For his part, Gore exhorted Latino and black ministers, athletes,
entertainers, and politicians to prime his campaign in the key
electoral
states. He prevented a total Bush western blitz with his apparent
razor-thin win in New Mexico by courting the state's growing numbers of
Latino voters.
The importance of black and Latino votes in the must-win electoral
states
even blurred the lines between the parties on some social issues.
Gore pledged to end racial profiling, preserve affirmative action,
boost
health care for the uninsured, increase HIV/AIDS funding, back massive
aid to failing inner-city public schools, and make racially-diverse
appointments.
Bush soft-pedaled his opposition to affirmative action, and support of
school vouchers, talked about boosting education and health care
spending, promoting immigration reform, and making racially-diverse
appointments.
On the campaign trail he kept black Republicans Colin Powell, J.C.
Watts
and Condoleeza Rice virtually welded to his hip.

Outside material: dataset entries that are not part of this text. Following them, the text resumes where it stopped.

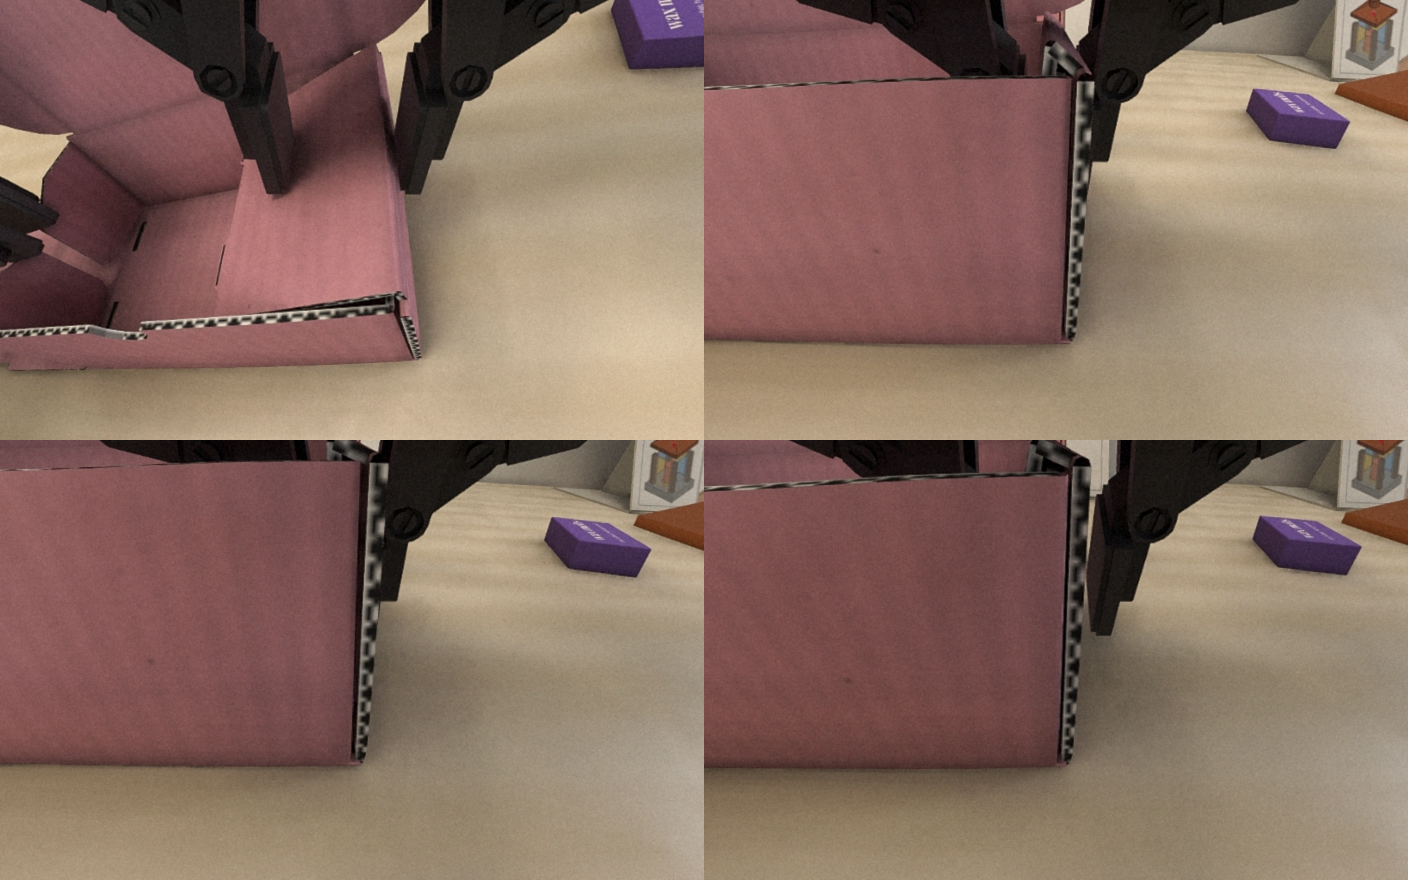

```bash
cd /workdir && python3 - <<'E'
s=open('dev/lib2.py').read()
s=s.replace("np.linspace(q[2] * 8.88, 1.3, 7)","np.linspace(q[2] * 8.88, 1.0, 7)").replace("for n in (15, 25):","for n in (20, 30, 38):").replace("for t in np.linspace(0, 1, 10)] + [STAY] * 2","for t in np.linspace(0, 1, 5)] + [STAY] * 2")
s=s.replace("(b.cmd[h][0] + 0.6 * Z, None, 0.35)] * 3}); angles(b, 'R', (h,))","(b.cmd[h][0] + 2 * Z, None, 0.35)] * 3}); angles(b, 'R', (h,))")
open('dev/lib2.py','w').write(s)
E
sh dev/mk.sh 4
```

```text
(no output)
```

In 2004 the states will be reapportioned on the basis of 2000 Census
population estimates.
California, New York, and Florida, with large and growing black and
Latino populations, and the handful of other states that the Democrats
bank on, will figure even bigger in their campaign plans. In the Deep
South states that Bush won the number of black and Latino voters will
also continue to rise.
And those votes will translate into more electoral votes. Democrats and
Republicans will be forced to aggressively court, woo, and stroke black
and Latino voters, and publicly support policy initiatives that benefit
their communities. Thank the electoral college for that.